A Three-Stage Algorithm for the Closest String Problem on Artificial and Real Gene Sequences

TL;DR

This paper presents a novel three-stage algorithm for the NP-hard Closest String Problem, improving solution quality for DNA and protein sequences through alphabet pruning, heuristic search, and local optimization, validated on real datasets.

Contribution

Introduces a three-stage algorithm with a new alphabet pruning method, a beam search variant, and local search for better solutions on biological sequences.

Findings

Outperforms previous methods on real-world datasets

Effective in reducing search space and improving solution quality

Validated on artificial and real gene sequences

Abstract

The Closest String Problem is an NP-hard problem that aims to find a string that has the minimum distance from all sequences that belong to the given set of strings.
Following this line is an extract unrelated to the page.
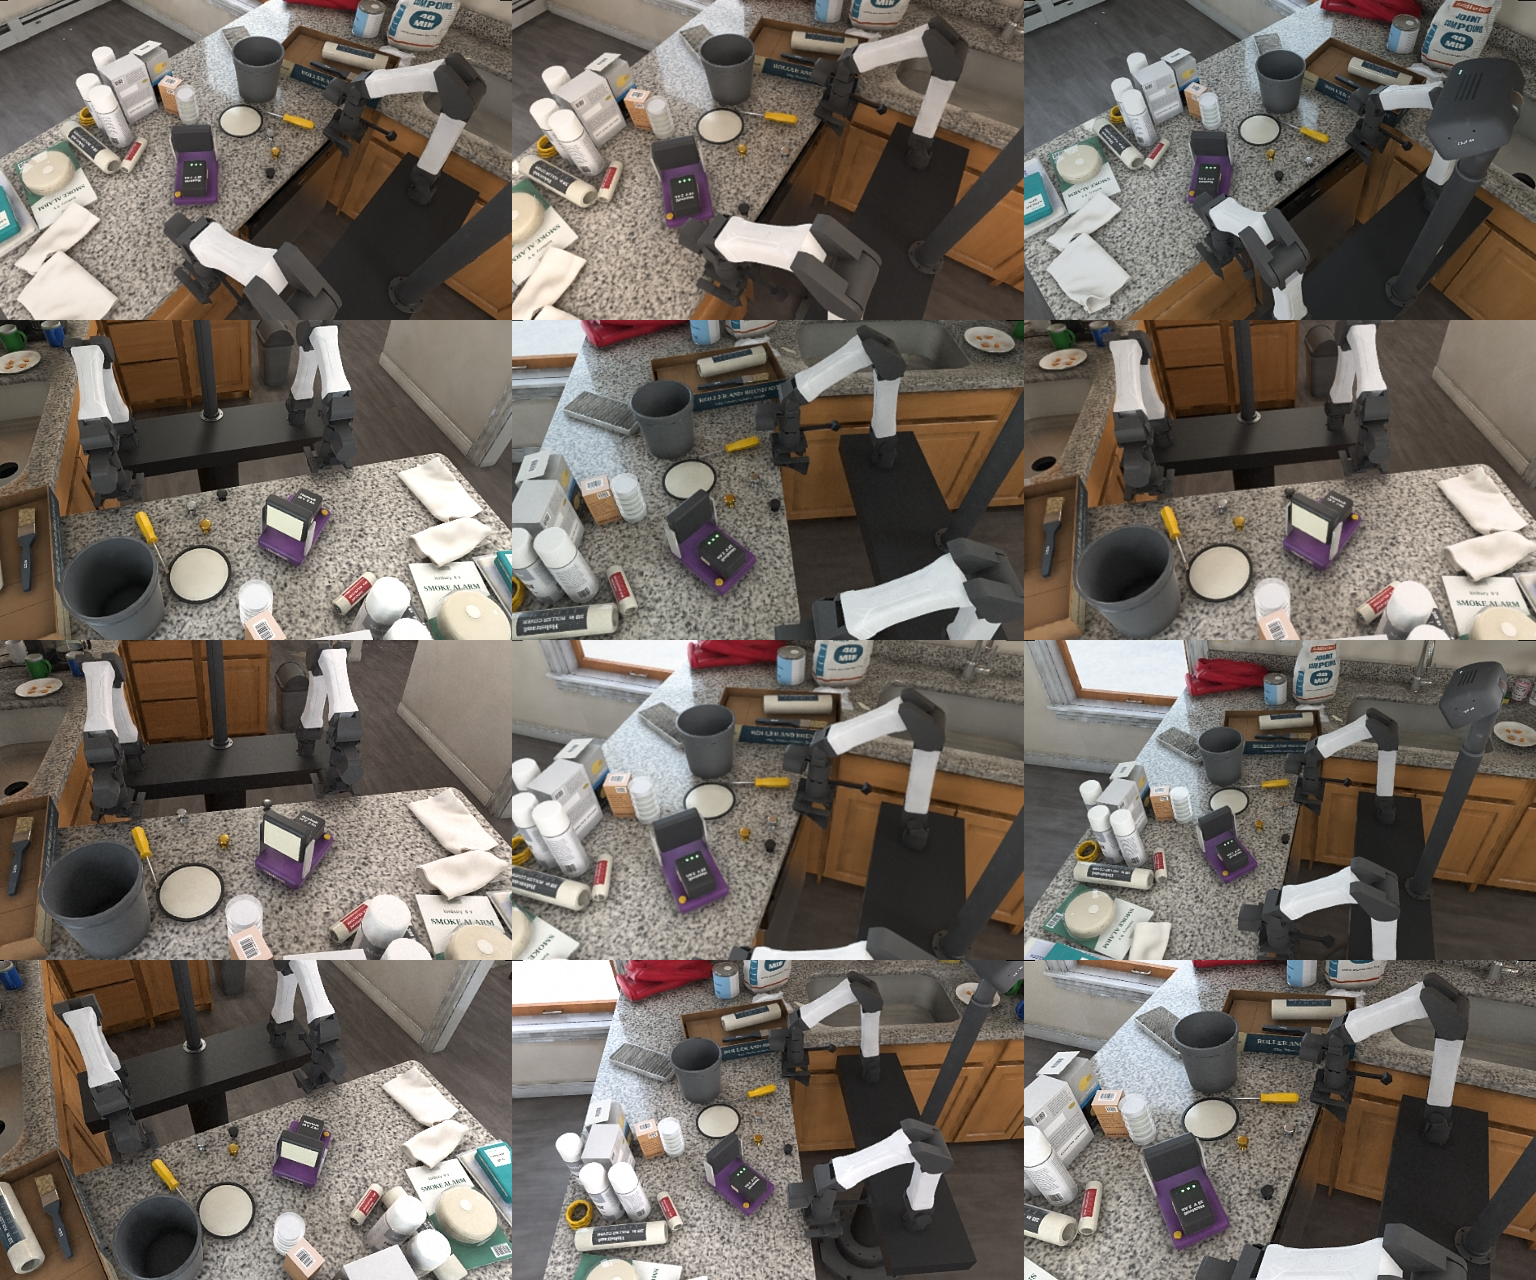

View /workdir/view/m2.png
Its applications can be found in coding theory, computational biology, and designing degenerated primers, among others. There are efficient exact algorithms that have reached high-quality solutions for binary sequences. However, there is still room for improvement concerning the quality of solutions over DNA and protein sequences. In this paper, we introduce a three-stage algorithm that comprises the following process: first, we apply a novel alphabet pruning method to reduce the search space for effectively finding promising search regions. Second, a variant of beam search to find a heuristic solution is employed. This method utilizes a newly developed guiding function based on an expected distance heuristic score of partial solutions. Last, we introduce a local search to improve the quality of the solution obtained from the beam search. Furthermore, due to the lack of real-world benchmarks, two real-world datasets are introduced to verify the robustness of the method. The extensive experimental results show that the proposed method outperforms the previous approaches from the literature.